Brasil ha dado un paso significativo hacia la modernización de su infraestructura con el inicio de las obras del puente Salvador-Itaparica, un ambicioso proyecto que promete cambiar la dinámica de movilidad en la región. Recientemente se inició oficialmente la construcción de esta imponente estructura de 12,4 kilómetros, destinada a cruzar la Bahía de Todos los Santos, lo que la convertirá en el puente construido sobre el mar más largo de América Latina. Este proyecto no solo unirá la ciudad de Salvador, la capital del estado de Bahía, con la isla de Itaparica, sino que también busca reducir la dependencia actual de los ferris, que diariamente transportan a miles de personas a través de la bahía.
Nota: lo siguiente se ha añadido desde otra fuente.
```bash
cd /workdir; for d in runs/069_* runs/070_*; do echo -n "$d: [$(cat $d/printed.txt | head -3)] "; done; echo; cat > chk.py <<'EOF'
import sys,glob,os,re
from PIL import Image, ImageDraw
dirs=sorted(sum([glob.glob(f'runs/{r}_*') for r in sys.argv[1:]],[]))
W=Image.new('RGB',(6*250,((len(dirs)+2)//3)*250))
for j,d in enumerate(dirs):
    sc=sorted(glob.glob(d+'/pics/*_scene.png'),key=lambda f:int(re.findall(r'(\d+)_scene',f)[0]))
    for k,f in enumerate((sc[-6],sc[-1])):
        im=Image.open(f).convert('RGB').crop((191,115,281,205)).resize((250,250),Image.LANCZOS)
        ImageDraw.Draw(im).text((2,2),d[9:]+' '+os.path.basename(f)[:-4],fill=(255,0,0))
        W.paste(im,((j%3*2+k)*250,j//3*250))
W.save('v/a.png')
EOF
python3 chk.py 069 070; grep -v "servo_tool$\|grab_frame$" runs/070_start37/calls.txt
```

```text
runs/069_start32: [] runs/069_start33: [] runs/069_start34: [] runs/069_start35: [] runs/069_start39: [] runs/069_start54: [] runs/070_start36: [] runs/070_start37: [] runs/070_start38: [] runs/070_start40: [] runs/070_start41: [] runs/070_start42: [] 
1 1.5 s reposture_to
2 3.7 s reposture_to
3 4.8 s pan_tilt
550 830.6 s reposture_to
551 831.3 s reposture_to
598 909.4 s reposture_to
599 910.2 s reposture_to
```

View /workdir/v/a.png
Actualmente, los viajeros que desean ir de Salvador a Itaparica se ven obligados a elegir entre tomar un ferry o realizar un largo recorrido por carretera, opciones que, aunque son asequibles, pueden tardar entre 40 a 60 minutos en completarse. Con la construcción del nuevo puente, se anticipa una notable reducción en el tiempo de viaje, lo que mejorará la conexión con el sur del estado de Bahía, conocido por su intensa actividad turística y económica. Las autoridades brasileñas prevén que este proyecto no solo facilitará el transporte de mercancías, sino que también atraerá nuevas inversiones, impulsando así la economía de la región.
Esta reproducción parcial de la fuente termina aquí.